Dormir poco, tener problemas para conciliar el sueño, deja charcos en el entendimiento. Como cuando baja la marea y el agua salada se queda atrapada entre la arena. Hay un momento en el que no se tiene la certeza de estar despierto o dormido. La otra mañana, justo cuando estaba amaneciendo, me asomé a la ventana y vi a lo lejos el campo. Pero el campo ya no era tal, no había árboles y la tierra fértil había sido sustituida por arena gris. Una nube de polvo lo cubría todo, confiriendo al paisaje cierta luz fantasmagórica. El desierto ya estaba más allá del Estrecho, ahora ocupaba lo que hasta ayer era una pradera. “Esto va a ser que estoy dormido”, me dije. De repente escuché los gritos acompasados de una mujer, entonces supe que ya estaba despierto.

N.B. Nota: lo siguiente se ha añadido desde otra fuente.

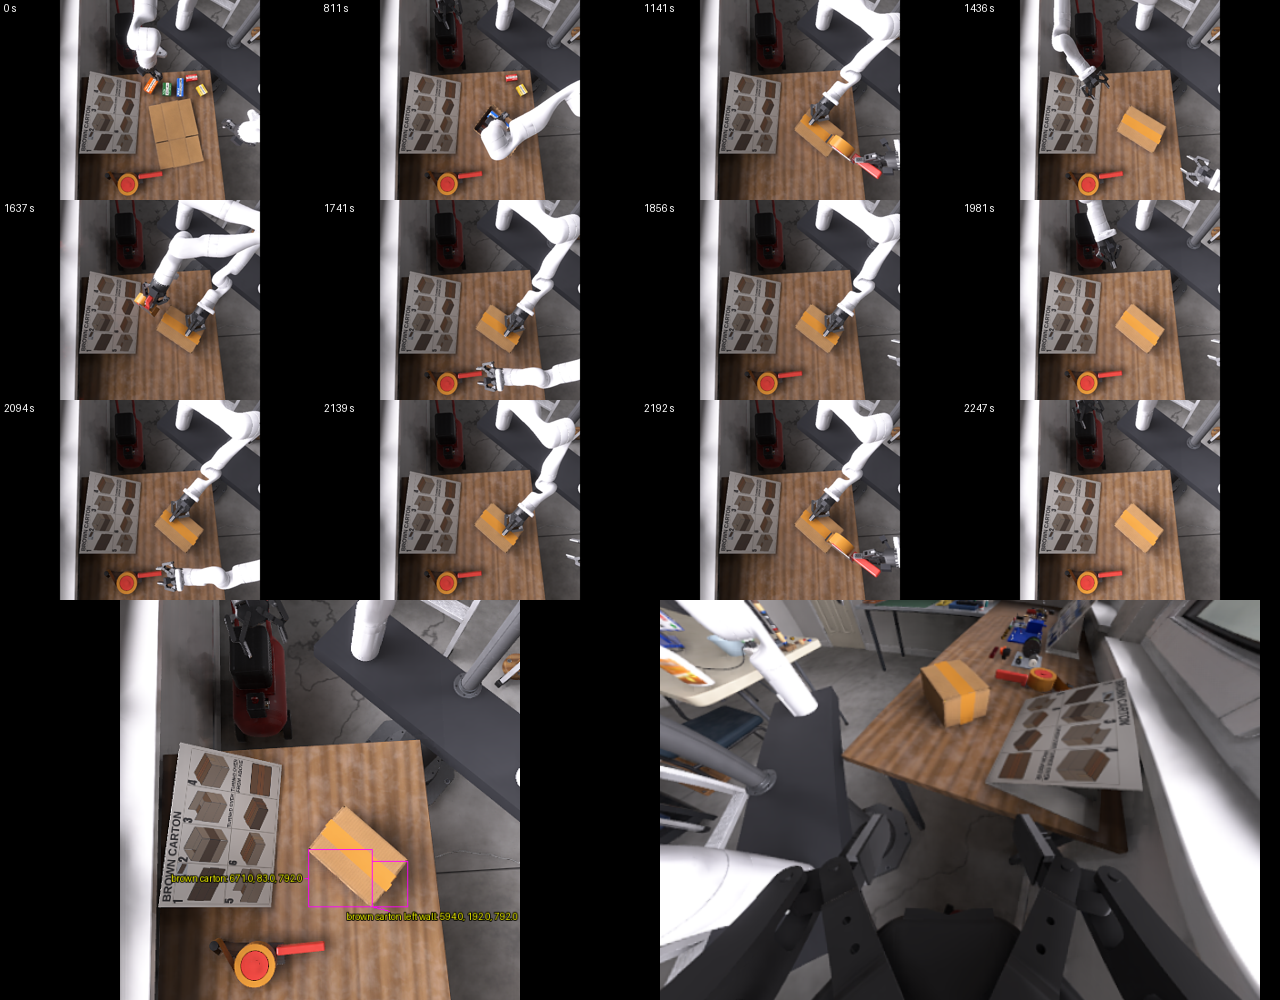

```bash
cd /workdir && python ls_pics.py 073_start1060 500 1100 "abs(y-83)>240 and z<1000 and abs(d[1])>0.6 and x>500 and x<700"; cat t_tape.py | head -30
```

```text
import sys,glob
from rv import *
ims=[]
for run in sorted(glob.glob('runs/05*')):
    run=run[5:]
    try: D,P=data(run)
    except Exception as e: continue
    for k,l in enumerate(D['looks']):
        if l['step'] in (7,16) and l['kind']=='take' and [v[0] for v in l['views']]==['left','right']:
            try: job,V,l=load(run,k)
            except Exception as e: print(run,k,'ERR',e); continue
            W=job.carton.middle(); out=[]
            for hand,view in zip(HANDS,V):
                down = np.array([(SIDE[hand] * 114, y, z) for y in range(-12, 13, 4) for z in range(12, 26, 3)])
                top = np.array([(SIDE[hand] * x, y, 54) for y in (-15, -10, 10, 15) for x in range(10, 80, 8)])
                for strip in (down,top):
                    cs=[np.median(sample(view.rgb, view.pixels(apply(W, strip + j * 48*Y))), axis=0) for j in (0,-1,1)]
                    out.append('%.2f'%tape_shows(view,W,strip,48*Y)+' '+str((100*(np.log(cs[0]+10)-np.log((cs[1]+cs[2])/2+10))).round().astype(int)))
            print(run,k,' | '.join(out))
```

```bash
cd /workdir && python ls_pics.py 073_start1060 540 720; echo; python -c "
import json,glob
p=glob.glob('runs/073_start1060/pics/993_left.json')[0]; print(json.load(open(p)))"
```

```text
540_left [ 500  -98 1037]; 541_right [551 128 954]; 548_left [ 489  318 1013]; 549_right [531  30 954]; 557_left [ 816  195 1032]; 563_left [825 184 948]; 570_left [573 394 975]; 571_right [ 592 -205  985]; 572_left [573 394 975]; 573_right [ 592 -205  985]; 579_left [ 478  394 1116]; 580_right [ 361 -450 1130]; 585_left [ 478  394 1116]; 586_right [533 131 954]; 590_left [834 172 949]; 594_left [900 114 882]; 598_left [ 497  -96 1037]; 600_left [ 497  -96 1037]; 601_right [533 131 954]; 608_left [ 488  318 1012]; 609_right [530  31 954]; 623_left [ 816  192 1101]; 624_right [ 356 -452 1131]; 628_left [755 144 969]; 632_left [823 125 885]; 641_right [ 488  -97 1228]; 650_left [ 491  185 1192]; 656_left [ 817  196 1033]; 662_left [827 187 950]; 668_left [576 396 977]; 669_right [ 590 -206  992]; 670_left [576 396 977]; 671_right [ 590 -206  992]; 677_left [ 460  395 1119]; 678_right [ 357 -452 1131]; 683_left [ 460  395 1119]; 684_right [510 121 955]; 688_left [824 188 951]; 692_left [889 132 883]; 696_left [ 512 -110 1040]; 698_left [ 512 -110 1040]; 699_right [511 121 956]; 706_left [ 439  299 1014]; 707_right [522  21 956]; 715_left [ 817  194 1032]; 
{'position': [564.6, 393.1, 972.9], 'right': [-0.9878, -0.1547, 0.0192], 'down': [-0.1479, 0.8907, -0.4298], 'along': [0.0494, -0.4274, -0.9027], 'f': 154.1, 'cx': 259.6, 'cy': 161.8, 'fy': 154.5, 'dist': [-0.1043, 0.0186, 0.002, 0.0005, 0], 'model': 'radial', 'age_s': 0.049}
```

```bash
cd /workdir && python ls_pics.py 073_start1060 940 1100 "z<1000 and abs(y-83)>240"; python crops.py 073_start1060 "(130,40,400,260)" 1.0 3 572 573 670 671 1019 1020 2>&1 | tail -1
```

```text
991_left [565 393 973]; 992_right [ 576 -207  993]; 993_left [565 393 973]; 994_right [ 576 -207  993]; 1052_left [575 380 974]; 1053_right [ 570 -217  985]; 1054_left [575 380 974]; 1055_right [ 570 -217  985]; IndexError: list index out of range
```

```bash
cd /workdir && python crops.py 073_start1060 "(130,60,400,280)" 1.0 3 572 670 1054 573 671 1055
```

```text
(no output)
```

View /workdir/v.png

Aquellos gemidos procedían del piso superior, era mi vecina haciendo el amor con su marido, las paredes son de papel, la intimidad es un concepto relativo en las colmenas urbanas.
Ya despierto, con una consciencia espantosa, imaginé lo que se verá desde mi ventana en el futuro, cuando yo ya no esté ni despierto ni dormido ¿Qué verán las personas que habiten esta casa? Dentro de no mucho, nadie recordará cómo de verde era todo. No sabrán cómo huele la tierra cuando se moja, no experimentarán el inevitable sentimiento de melancolía asociado a la lluvia que cala más aún que el agua. La sangre corre deprisa en primavera, rejuveneciéndolo todo, incluso a mi vecina, recordándonos que la vida se abre paso contra lo que sea. Pero la primavera agoniza devorada por el implacable verano, como el otoño cae rendido a los pies del invierno.
Entonces escucho la voz de Sabina cantando “¿Quién me ha robado el mes de abril?” No hallo respuesta, solo constato que los tiempos cambian, los meteorológicos también. Entonces me alegro de haber pasado ya la cincuentena, porque sé que aunque no veré el fin del reguetón, tampoco veré un páramo ocupando lo que hoy es hierba, margaritas y amapolas silvestres. No escucharé la nada, en lugar del piar de los vencejos a la caída de la tarde, como escucho hoy.
Estoy seguro de que muchos de los que dicen que no existe el cambio climático, que todo es un cuento chino, que lo que sí que existe es “Perro Sánchez” y el contubernio judeo-masónico bolivariano, cambiarán de bando y dirán sin empacho que ya advirtieron de lo que pasaría. Nadie podrá contradecirles porque la memoria desaparece más rápido que las reservas de agua de los pantanos. A las hemerotecas se las lleva el viento, las fotos se borran de la tarjeta de memoria cuando se han visto varias veces. En este mundo adolescente y friki hay que dejar todo el espacio al presente. Muera pues el pasado, mueran los orígenes y los recuerdos, muera la experiencia, como muere todo lo intangible, lo que no tiene precio, lo que no cotiza. Alguien innombrable gritó en una prestigiosa universidad “¡Muera la inteligencia!”. Cuando vence la desmemoria reaparecen los demonios.
El paraíso en la tierra, del que hablaban los andalusíes en la Edad Media, se habrá convertido en el desierto de Laurence de Arabia, pero nadie sabrá que no siempre fue así. Nadie se sentirá culpable, nadie renegará de sus antepasados que desecaron Doñana, pusieron olivos en regadío, llenaron de mangos la Axarquía, de campos de golf el litoral y compraron pantalones vaqueros con aspecto de viejos, conseguidos gracias a gastar el agua que no había. Nadie sabrá entonces que tuvimos la información suficiente, que sabíamos que la tierra que dejábamos en herencia estaba herida y no hicimos nada salvo negar la realidad para sacar una tajada efímera.
Desde mi ventana no se ven las palmeras del Caribe mecidas por el viento, sólo puedo imaginármelas ágiles y frescas de humedad tropical. Me imagino también un futuro con las últimas colonias de humanos aisladas, defendiendo un trozo de césped como los gorilas de montaña se aferran a una rama protectora, sin saber cómo llegaron a esta situación, ni quién les robó su selva ecuatorial. Ni siquiera habrá peces en la mar, habrá plásticos indegradables, de esos que ya llevamos en la sangre. No es buena idea cambiar hematíes por polímeros.
Todas estas ensoñaciones deberían quedarse en las chorradas que a uno se le ocurren cuando no tiene claro si está despierto o dormido, exageraciones de una mente cuentista como la mía. Pero me temo que como siempre, la realidad es capaz de superar con mucho a la ficción.